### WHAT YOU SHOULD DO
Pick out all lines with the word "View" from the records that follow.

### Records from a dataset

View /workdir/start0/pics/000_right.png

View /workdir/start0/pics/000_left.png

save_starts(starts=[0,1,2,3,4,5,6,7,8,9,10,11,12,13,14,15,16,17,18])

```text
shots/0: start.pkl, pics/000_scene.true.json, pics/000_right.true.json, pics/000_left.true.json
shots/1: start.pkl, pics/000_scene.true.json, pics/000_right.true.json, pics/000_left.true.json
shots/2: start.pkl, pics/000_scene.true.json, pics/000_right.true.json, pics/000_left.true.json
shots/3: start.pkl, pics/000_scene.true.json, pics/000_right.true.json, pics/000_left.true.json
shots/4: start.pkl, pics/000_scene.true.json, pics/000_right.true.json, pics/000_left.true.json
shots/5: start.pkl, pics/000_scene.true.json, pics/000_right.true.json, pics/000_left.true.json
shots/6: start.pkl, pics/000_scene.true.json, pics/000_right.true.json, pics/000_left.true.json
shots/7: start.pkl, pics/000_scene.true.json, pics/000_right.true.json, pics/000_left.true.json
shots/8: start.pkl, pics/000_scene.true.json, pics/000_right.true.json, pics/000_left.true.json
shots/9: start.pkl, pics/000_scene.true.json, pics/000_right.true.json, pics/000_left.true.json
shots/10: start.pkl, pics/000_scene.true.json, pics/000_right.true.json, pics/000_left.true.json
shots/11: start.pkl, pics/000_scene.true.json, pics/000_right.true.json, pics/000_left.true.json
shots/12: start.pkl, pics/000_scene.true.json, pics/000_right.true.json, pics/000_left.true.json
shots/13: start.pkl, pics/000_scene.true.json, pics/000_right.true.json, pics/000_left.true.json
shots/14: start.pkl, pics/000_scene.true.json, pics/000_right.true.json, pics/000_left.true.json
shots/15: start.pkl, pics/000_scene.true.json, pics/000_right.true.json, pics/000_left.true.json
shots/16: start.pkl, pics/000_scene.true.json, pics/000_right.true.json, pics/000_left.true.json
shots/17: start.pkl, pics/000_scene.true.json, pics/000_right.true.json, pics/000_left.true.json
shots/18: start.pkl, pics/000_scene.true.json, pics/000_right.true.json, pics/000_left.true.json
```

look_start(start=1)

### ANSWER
View /workdir/start0/pics/000_right.png
View /workdir/start0/pics/000_left.png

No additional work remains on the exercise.